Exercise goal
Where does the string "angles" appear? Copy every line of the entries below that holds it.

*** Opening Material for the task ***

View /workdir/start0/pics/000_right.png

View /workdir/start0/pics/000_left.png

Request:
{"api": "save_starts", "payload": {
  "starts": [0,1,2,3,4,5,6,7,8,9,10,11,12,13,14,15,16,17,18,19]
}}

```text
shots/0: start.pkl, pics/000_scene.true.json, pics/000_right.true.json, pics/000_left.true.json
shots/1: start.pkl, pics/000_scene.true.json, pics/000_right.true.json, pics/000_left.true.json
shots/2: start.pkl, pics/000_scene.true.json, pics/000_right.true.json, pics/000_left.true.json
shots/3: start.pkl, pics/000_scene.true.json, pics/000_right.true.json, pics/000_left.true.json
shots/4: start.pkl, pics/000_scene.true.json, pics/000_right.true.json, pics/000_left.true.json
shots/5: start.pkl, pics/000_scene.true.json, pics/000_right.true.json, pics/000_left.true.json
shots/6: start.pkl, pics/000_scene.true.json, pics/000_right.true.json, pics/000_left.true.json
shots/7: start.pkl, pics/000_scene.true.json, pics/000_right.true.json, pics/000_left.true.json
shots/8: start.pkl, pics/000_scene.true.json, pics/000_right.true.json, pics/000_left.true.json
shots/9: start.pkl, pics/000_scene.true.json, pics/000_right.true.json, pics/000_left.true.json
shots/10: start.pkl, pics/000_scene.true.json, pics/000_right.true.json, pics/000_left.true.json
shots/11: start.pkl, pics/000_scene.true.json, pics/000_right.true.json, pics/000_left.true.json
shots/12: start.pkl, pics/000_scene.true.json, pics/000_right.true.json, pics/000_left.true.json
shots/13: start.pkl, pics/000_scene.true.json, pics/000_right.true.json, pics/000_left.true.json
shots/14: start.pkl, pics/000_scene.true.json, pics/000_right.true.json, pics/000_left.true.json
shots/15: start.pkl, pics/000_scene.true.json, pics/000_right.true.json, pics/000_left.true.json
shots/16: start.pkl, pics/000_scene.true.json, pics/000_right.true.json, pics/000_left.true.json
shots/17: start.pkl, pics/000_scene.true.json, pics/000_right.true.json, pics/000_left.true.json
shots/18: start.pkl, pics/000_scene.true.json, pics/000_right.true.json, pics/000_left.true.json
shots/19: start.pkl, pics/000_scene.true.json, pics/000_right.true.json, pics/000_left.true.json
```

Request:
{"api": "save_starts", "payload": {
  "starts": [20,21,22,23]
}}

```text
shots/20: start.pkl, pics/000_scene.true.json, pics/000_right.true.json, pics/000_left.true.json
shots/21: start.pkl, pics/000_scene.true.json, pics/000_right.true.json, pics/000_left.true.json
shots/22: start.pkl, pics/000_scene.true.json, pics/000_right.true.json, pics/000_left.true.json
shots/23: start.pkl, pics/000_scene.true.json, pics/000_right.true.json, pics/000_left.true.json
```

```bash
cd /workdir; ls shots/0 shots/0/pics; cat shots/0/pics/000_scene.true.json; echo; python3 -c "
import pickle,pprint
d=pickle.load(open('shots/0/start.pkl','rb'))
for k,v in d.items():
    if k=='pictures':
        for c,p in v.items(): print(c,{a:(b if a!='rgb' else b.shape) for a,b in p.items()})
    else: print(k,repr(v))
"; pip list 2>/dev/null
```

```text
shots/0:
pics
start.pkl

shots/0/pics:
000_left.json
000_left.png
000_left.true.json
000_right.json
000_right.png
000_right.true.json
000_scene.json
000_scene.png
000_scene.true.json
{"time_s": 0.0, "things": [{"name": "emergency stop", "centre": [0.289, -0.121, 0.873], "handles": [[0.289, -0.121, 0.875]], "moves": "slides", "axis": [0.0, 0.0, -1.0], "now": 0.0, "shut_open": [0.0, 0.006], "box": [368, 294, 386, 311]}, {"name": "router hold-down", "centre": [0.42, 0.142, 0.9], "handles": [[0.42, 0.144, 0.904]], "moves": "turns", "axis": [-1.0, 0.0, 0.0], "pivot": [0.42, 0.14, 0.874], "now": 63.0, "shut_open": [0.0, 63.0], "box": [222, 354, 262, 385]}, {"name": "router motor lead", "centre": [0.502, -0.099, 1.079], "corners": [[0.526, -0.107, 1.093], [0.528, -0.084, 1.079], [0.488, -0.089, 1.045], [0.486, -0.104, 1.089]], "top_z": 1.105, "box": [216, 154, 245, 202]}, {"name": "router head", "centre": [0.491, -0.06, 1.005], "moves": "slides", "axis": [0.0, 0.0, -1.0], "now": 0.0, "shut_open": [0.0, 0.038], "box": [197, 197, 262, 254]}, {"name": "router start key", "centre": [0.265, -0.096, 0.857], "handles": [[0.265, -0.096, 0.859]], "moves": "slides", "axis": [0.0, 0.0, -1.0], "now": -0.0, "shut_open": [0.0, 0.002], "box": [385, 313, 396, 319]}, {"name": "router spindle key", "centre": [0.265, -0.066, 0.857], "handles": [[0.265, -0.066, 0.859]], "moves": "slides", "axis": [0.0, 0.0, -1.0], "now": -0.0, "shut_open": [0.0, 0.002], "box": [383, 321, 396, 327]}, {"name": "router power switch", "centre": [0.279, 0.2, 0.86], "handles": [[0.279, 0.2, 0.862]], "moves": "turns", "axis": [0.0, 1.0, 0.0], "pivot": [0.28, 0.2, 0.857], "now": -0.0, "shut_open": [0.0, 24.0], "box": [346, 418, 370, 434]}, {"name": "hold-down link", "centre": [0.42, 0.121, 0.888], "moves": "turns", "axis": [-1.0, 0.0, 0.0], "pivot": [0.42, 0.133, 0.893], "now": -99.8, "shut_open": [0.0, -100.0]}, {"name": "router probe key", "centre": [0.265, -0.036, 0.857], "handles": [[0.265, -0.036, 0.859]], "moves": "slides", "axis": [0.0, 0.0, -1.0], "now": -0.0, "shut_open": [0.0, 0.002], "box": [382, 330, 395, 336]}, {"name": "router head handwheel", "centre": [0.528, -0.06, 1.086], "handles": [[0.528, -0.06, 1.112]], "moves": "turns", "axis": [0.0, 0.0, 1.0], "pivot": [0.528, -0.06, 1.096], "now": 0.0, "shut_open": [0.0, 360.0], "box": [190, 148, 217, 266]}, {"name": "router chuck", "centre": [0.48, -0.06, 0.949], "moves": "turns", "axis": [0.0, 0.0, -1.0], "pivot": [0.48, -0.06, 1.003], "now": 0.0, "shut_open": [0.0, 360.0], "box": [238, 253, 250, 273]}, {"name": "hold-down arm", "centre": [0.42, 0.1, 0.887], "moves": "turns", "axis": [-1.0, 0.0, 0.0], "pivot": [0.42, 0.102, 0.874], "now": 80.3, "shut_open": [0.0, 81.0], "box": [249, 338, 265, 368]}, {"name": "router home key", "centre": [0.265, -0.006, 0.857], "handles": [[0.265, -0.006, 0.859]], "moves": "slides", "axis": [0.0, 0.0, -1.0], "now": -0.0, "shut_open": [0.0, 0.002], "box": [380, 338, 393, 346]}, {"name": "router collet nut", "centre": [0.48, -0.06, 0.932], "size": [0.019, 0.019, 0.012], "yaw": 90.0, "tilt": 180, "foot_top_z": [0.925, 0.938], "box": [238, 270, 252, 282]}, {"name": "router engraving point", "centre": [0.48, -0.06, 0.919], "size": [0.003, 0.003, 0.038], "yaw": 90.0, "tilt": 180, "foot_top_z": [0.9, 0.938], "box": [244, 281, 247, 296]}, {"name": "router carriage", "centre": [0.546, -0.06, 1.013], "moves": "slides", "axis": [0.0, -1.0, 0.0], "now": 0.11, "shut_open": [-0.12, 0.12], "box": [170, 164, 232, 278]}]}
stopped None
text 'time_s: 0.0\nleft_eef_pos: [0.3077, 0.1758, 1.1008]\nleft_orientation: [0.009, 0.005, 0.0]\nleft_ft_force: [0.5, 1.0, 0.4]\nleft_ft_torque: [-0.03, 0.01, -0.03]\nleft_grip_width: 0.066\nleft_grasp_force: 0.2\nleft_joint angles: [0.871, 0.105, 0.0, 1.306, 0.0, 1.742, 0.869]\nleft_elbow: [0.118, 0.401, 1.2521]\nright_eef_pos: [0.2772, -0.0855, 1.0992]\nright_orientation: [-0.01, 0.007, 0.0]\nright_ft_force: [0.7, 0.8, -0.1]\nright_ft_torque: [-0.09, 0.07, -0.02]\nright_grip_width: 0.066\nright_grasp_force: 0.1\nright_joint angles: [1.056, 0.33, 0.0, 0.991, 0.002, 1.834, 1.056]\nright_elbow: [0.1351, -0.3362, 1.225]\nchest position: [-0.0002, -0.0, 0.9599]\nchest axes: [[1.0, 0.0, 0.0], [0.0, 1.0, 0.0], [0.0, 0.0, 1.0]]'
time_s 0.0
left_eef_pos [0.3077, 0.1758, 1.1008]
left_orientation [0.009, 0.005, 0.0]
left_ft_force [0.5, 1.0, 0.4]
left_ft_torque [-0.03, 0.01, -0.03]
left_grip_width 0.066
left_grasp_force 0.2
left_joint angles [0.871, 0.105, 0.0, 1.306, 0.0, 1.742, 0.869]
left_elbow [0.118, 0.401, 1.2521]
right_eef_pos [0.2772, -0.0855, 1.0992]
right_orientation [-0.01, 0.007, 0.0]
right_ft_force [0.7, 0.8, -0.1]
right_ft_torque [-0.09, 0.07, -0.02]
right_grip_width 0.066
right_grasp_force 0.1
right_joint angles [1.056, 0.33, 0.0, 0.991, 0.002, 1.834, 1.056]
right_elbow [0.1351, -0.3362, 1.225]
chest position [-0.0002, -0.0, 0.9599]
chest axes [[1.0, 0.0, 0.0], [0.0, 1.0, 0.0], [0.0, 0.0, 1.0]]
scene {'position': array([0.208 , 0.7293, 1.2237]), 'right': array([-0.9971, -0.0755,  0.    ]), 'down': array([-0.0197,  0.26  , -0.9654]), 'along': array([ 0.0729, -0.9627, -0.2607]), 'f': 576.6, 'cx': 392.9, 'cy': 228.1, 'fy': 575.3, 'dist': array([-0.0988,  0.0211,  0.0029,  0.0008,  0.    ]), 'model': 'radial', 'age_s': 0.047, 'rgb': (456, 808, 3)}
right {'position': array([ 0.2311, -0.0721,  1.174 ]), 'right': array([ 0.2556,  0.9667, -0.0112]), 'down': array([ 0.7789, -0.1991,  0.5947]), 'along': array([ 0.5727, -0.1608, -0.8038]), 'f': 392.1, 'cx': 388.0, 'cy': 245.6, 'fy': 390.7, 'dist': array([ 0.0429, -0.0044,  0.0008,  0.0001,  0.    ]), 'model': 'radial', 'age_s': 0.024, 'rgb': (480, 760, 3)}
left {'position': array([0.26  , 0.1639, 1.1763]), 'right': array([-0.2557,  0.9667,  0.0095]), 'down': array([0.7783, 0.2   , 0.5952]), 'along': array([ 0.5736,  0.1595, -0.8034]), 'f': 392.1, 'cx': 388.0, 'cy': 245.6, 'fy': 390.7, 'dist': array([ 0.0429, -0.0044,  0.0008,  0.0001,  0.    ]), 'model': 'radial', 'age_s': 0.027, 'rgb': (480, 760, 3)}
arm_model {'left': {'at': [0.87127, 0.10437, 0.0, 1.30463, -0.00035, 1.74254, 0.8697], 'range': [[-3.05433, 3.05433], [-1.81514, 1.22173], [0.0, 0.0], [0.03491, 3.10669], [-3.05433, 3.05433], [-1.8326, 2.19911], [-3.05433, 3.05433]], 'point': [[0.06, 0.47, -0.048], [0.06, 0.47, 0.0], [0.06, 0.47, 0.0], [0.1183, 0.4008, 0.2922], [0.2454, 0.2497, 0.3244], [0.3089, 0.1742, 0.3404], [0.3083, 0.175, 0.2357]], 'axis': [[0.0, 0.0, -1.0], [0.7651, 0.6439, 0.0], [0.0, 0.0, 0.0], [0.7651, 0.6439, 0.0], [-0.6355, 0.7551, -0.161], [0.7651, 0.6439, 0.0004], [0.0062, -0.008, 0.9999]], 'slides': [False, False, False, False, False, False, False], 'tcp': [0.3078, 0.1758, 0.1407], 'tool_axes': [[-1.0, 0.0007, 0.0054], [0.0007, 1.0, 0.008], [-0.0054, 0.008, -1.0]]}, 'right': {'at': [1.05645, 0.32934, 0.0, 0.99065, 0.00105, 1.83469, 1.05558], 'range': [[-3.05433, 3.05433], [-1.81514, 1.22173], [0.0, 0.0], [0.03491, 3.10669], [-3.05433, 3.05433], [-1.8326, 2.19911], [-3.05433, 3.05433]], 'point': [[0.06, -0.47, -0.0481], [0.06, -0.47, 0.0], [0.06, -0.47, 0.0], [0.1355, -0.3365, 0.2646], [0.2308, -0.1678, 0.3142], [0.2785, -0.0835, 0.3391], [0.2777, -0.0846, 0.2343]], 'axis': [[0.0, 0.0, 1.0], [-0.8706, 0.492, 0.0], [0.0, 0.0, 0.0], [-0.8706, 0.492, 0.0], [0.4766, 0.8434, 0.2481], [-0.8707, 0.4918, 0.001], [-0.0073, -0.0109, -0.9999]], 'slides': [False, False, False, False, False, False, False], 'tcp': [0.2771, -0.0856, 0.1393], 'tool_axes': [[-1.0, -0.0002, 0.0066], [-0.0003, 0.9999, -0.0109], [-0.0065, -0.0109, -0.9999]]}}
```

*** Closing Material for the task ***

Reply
text 'time_s: 0.0\nleft_eef_pos: [0.3077, 0.1758, 1.1008]\nleft_orientation: [0.009, 0.005, 0.0]\nleft_ft_force: [0.5, 1.0, 0.4]\nleft_ft_torque: [-0.03, 0.01, -0.03]\nleft_grip_width: 0.066\nleft_grasp_force: 0.2\nleft_joint angles: [0.871, 0.105, 0.0, 1.306, 0.0, 1.742, 0.869]\nleft_elbow: [0.118, 0.401, 1.2521]\nright_eef_pos: [0.2772, -0.0855, 1.0992]\nright_orientation: [-0.01, 0.007, 0.0]\nright_ft_force: [0.7, 0.8, -0.1]\nright_ft_torque: [-0.09, 0.07, -0.02]\nright_grip_width: 0.066\nright_grasp_force: 0.1\nright_joint angles: [1.056, 0.33, 0.0, 0.991, 0.002, 1.834, 1.056]\nright_elbow: [0.1351, -0.3362, 1.225]\nchest position: [-0.0002, -0.0, 0.9599]\nchest axes: [[1.0, 0.0, 0.0], [0.0, 1.0, 0.0], [0.0, 0.0, 1.0]]'
left_joint angles [0.871, 0.105, 0.0, 1.306, 0.0, 1.742, 0.869]
right_joint angles [1.056, 0.33, 0.0, 0.991, 0.002, 1.834, 1.056]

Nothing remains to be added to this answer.